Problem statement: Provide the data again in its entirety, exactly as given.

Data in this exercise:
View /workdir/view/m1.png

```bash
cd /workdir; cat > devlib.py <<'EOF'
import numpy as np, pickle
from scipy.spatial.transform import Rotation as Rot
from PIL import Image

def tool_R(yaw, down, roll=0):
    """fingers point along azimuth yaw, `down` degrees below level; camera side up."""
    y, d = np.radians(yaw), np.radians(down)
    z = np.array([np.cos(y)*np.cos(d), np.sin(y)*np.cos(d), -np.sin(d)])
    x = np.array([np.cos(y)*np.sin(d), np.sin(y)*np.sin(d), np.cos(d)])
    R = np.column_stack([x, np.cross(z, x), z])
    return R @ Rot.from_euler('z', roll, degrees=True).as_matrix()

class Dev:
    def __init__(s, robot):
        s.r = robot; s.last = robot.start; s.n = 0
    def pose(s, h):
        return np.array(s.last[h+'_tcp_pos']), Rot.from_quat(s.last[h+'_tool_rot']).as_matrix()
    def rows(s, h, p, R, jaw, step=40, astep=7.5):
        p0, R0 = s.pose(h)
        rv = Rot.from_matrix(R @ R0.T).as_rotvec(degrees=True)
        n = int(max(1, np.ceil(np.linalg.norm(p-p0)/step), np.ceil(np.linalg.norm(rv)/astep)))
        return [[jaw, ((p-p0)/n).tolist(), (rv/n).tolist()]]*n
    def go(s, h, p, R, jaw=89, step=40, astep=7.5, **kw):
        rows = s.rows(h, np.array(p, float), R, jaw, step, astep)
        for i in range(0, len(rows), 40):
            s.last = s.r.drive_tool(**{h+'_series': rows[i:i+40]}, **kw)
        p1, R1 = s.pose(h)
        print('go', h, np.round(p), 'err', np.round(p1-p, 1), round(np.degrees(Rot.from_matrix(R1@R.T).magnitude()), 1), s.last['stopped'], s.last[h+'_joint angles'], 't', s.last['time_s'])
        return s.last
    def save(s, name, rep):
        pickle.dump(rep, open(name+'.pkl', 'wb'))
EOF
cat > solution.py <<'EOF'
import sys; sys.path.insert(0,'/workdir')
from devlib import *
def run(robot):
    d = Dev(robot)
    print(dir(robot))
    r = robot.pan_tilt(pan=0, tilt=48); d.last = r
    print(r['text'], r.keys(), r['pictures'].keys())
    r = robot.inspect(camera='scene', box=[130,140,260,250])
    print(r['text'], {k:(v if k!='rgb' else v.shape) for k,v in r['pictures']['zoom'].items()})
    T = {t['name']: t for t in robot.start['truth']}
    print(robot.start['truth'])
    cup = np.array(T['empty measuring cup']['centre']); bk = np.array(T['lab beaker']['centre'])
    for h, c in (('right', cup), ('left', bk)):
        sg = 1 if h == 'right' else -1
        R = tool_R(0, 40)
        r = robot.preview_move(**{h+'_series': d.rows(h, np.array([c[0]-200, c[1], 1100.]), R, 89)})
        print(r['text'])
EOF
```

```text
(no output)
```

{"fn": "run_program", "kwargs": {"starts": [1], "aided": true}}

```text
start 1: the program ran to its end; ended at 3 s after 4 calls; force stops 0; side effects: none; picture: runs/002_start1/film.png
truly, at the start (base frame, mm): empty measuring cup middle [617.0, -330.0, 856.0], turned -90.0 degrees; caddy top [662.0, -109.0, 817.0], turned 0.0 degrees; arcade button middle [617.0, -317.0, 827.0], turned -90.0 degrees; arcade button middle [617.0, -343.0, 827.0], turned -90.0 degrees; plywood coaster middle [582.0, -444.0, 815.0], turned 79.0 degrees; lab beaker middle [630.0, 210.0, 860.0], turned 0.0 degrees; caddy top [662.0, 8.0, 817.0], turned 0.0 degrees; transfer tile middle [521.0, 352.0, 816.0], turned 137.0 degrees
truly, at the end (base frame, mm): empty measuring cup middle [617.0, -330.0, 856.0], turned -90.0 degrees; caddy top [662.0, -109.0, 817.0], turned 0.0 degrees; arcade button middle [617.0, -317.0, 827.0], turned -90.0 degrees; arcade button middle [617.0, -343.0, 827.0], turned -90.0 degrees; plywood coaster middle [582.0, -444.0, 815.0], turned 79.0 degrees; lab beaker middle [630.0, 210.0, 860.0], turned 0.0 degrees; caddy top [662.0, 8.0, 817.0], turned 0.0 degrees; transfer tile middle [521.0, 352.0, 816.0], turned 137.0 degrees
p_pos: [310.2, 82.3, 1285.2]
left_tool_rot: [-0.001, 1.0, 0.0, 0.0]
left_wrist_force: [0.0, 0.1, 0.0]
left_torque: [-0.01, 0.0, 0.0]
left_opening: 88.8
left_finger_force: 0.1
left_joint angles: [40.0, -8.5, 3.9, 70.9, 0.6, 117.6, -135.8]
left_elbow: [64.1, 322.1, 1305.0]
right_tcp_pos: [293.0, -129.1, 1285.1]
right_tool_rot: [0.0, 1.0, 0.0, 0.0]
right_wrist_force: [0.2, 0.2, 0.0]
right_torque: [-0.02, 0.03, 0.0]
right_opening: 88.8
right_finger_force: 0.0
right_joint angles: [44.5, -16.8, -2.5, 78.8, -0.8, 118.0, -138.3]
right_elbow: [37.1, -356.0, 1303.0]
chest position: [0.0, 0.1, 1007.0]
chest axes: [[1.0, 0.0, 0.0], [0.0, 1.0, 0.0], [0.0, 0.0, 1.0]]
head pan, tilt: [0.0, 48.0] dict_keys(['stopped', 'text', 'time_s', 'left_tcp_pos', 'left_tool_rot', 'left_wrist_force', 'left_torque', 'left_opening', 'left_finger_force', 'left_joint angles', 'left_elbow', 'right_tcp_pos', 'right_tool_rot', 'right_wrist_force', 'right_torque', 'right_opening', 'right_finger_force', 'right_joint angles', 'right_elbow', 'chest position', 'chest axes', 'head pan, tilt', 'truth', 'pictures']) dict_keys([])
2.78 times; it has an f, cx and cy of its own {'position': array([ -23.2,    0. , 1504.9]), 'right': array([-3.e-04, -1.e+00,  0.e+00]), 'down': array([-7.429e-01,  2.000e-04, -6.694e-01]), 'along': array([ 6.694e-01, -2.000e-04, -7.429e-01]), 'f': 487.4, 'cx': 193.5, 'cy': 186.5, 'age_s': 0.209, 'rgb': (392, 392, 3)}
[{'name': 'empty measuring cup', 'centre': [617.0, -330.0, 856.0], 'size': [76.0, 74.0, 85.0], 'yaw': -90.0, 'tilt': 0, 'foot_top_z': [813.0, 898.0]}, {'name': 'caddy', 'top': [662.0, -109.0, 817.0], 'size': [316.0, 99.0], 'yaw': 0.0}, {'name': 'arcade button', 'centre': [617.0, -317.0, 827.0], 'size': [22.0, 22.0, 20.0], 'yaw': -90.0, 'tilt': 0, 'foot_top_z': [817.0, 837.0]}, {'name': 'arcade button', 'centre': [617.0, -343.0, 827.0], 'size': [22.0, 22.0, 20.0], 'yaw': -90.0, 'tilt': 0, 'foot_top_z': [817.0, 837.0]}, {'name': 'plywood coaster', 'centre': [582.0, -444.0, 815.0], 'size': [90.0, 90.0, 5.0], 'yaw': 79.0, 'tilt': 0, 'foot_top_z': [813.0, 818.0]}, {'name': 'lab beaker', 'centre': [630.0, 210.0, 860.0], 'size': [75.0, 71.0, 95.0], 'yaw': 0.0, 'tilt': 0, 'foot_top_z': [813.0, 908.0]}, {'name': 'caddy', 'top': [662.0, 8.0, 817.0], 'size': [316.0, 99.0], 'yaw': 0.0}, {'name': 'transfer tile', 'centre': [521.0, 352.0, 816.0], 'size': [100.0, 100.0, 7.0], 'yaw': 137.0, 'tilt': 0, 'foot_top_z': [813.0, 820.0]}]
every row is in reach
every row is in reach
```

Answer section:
View /workdir/view/m1.png

```bash
cd /workdir; cat > devlib.py <<'EOF'
import numpy as np, pickle
from scipy.spatial.transform import Rotation as Rot
from PIL import Image

def tool_R(yaw, down, roll=0):
    """fingers point along azimuth yaw, `down` degrees below level; camera side up."""
    y, d = np.radians(yaw), np.radians(down)
    z = np.array([np.cos(y)*np.cos(d), np.sin(y)*np.cos(d), -np.sin(d)])
    x = np.array([np.cos(y)*np.sin(d), np.sin(y)*np.sin(d), np.cos(d)])
    R = np.column_stack([x, np.cross(z, x), z])
    return R @ Rot.from_euler('z', roll, degrees=True).as_matrix()

class Dev:
    def __init__(s, robot):
        s.r = robot; s.last = robot.start; s.n = 0
    def pose(s, h):
        return np.array(s.last[h+'_tcp_pos']), Rot.from_quat(s.last[h+'_tool_rot']).as_matrix()
    def rows(s, h, p, R, jaw, step=40, astep=7.5):
        p0, R0 = s.pose(h)
        rv = Rot.from_matrix(R @ R0.T).as_rotvec(degrees=True)
        n = int(max(1, np.ceil(np.linalg.norm(p-p0)/step), np.ceil(np.linalg.norm(rv)/astep)))
        return [[jaw, ((p-p0)/n).tolist(), (rv/n).tolist()]]*n
    def go(s, h, p, R, jaw=89, step=40, astep=7.5, **kw):
        rows = s.rows(h, np.array(p, float), R, jaw, step, astep)
        for i in range(0, len(rows), 40):
            s.last = s.r.drive_tool(**{h+'_series': rows[i:i+40]}, **kw)
        p1, R1 = s.pose(h)
        print('go', h, np.round(p), 'err', np.round(p1-p, 1), round(np.degrees(Rot.from_matrix(R1@R.T).magnitude()), 1), s.last['stopped'], s.last[h+'_joint angles'], 't', s.last['time_s'])
        return s.last
    def save(s, name, rep):
        pickle.dump(rep, open(name+'.pkl', 'wb'))
EOF
cat > solution.py <<'EOF'
import sys; sys.path.insert(0,'/workdir')
from devlib import *
def run(robot):
    d = Dev(robot)
    print(dir(robot))
    r = robot.pan_tilt(pan=0, tilt=48); d.last = r
    print(r['text'], r.keys(), r['pictures'].keys())
    r = robot.inspect(camera='scene', box=[130,140,260,250])
    print(r['text'], {k:(v if k!='rgb' else v.shape) for k,v in r['pictures']['zoom'].items()})
    T = {t['name']: t for t in robot.start['truth']}
    print(robot.start['truth'])
    cup = np.array(T['empty measuring cup']['centre']); bk = np.array(T['lab beaker']['centre'])
    for h, c in (('right', cup), ('left', bk)):
        sg = 1 if h == 'right' else -1
        R = tool_R(0, 40)
        r = robot.preview_move(**{h+'_series': d.rows(h, np.array([c[0]-200, c[1], 1100.]), R, 89)})
        print(r['text'])
EOF
```

```text
(no output)
```

{"fn": "run_program", "kwargs": {"starts": [1], "aided": true}}

```text
start 1: the program ran to its end; ended at 3 s after 4 calls; force stops 0; side effects: none; picture: runs/002_start1/film.png
truly, at the start (base frame, mm): empty measuring cup middle [617.0, -330.0, 856.0], turned -90.0 degrees; caddy top [662.0, -109.0, 817.0], turned 0.0 degrees; arcade button middle [617.0, -317.0, 827.0], turned -90.0 degrees; arcade button middle [617.0, -343.0, 827.0], turned -90.0 degrees; plywood coaster middle [582.0, -444.0, 815.0], turned 79.0 degrees; lab beaker middle [630.0, 210.0, 860.0], turned 0.0 degrees; caddy top [662.0, 8.0, 817.0], turned 0.0 degrees; transfer tile middle [521.0, 352.0, 816.0], turned 137.0 degrees
truly, at the end (base frame, mm): empty measuring cup middle [617.0, -330.0, 856.0], turned -90.0 degrees; caddy top [662.0, -109.0, 817.0], turned 0.0 degrees; arcade button middle [617.0, -317.0, 827.0], turned -90.0 degrees; arcade button middle [617.0, -343.0, 827.0], turned -90.0 degrees; plywood coaster middle [582.0, -444.0, 815.0], turned 79.0 degrees; lab beaker middle [630.0, 210.0, 860.0], turned 0.0 degrees; caddy top [662.0, 8.0, 817.0], turned 0.0 degrees; transfer tile middle [521.0, 352.0, 816.0], turned 137.0 degrees
p_pos: [310.2, 82.3, 1285.2]
left_tool_rot: [-0.001, 1.0, 0.0, 0.0]
left_wrist_force: [0.0, 0.1, 0.0]
left_torque: [-0.01, 0.0, 0.0]
left_opening: 88.8
left_finger_force: 0.1
left_joint angles: [40.0, -8.5, 3.9, 70.9, 0.6, 117.6, -135.8]
left_elbow: [64.1, 322.1, 1305.0]
right_tcp_pos: [293.0, -129.1, 1285.1]
right_tool_rot: [0.0, 1.0, 0.0, 0.0]
right_wrist_force: [0.2, 0.2, 0.0]
right_torque: [-0.02, 0.03, 0.0]
right_opening: 88.8
right_finger_force: 0.0
right_joint angles: [44.5, -16.8, -2.5, 78.8, -0.8, 118.0, -138.3]
right_elbow: [37.1, -356.0, 1303.0]
chest position: [0.0, 0.1, 1007.0]
chest axes: [[1.0, 0.0, 0.0], [0.0, 1.0, 0.0], [0.0, 0.0, 1.0]]
head pan, tilt: [0.0, 48.0] dict_keys(['stopped', 'text', 'time_s', 'left_tcp_pos', 'left_tool_rot', 'left_wrist_force', 'left_torque', 'left_opening', 'left_finger_force', 'left_joint angles', 'left_elbow', 'right_tcp_pos', 'right_tool_rot', 'right_wrist_force', 'right_torque', 'right_opening', 'right_finger_force', 'right_joint angles', 'right_elbow', 'chest position', 'chest axes', 'head pan, tilt', 'truth', 'pictures']) dict_keys([])
2.78 times; it has an f, cx and cy of its own {'position': array([ -23.2,    0. , 1504.9]), 'right': array([-3.e-04, -1.e+00,  0.e+00]), 'down': array([-7.429e-01,  2.000e-04, -6.694e-01]), 'along': array([ 6.694e-01, -2.000e-04, -7.429e-01]), 'f': 487.4, 'cx': 193.5, 'cy': 186.5, 'age_s': 0.209, 'rgb': (392, 392, 3)}
[{'name': 'empty measuring cup', 'centre': [617.0, -330.0, 856.0], 'size': [76.0, 74.0, 85.0], 'yaw': -90.0, 'tilt': 0, 'foot_top_z': [813.0, 898.0]}, {'name': 'caddy', 'top': [662.0, -109.0, 817.0], 'size': [316.0, 99.0], 'yaw': 0.0}, {'name': 'arcade button', 'centre': [617.0, -317.0, 827.0], 'size': [22.0, 22.0, 20.0], 'yaw': -90.0, 'tilt': 0, 'foot_top_z': [817.0, 837.0]}, {'name': 'arcade button', 'centre': [617.0, -343.0, 827.0], 'size': [22.0, 22.0, 20.0], 'yaw': -90.0, 'tilt': 0, 'foot_top_z': [817.0, 837.0]}, {'name': 'plywood coaster', 'centre': [582.0, -444.0, 815.0], 'size': [90.0, 90.0, 5.0], 'yaw': 79.0, 'tilt': 0, 'foot_top_z': [813.0, 818.0]}, {'name': 'lab beaker', 'centre': [630.0, 210.0, 860.0], 'size': [75.0, 71.0, 95.0], 'yaw': 0.0, 'tilt': 0, 'foot_top_z': [813.0, 908.0]}, {'name': 'caddy', 'top': [662.0, 8.0, 817.0], 'size': [316.0, 99.0], 'yaw': 0.0}, {'name': 'transfer tile', 'centre': [521.0, 352.0, 816.0], 'size': [100.0, 100.0, 7.0], 'yaw': 137.0, 'tilt': 0, 'foot_top_z': [813.0, 820.0]}]
every row is in reach
every row is in reach
```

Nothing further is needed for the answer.